Abstract Modern state boundaries often cut through territories currently or formerly occupied by indigenous peoples. In many cases, the unmitigated application of laws on movement across the border can interfere with the rights and way of life of an indigenous group. This paper considers recent legal developments in Canada and Norway concerning cross-border rights and claims. It highlights conflicts that have emerged between constitutional principles that are regarded as fundamental within the state and norms drawn from international law, and in particular the norms set by United Nations Declaration on the Rights of Indigenous Peoples. We focus on the constitutional jurisprudence on cross-border rights of indigenous peoples in Norway, and draw on the Canadian law as a means of demonstrating that the Norwegian approach is unduly restrictive. This, we argue, is primarily due to the preference of the Norwegian court for a paternalistic model of indigenous claims.
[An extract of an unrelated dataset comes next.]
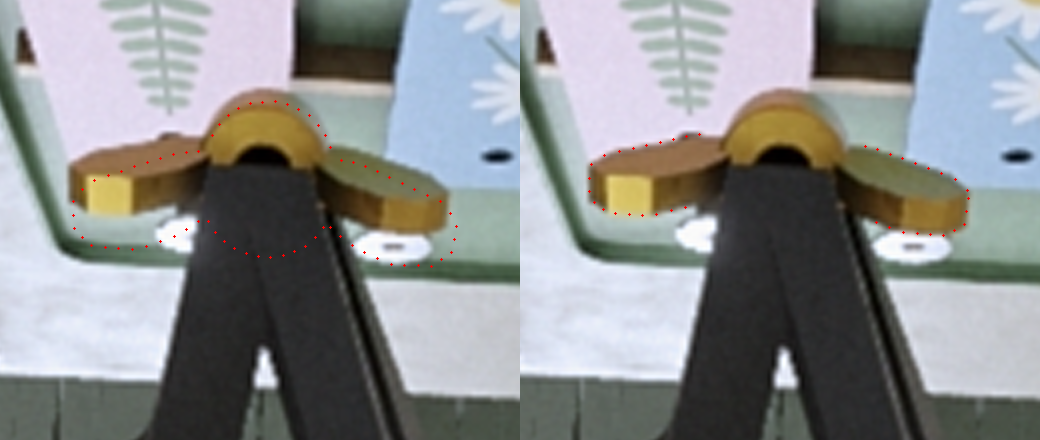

We contrast this with the recent jurisprudence from the Canadian Supreme Court on cross-border claims, where the reasoning is closer to a model that gives priority to the recognition of indigenous rights, as required under the UN Declaration. The final section returns to Norway, to consider the impact of the European Convention on Human Rights (‘echr’) to Sami rights. The leading case is under review by the European Court of Human Rights, and accordingly the article asks whether the paternalist model will withstand the closer scrutiny against human rights standards.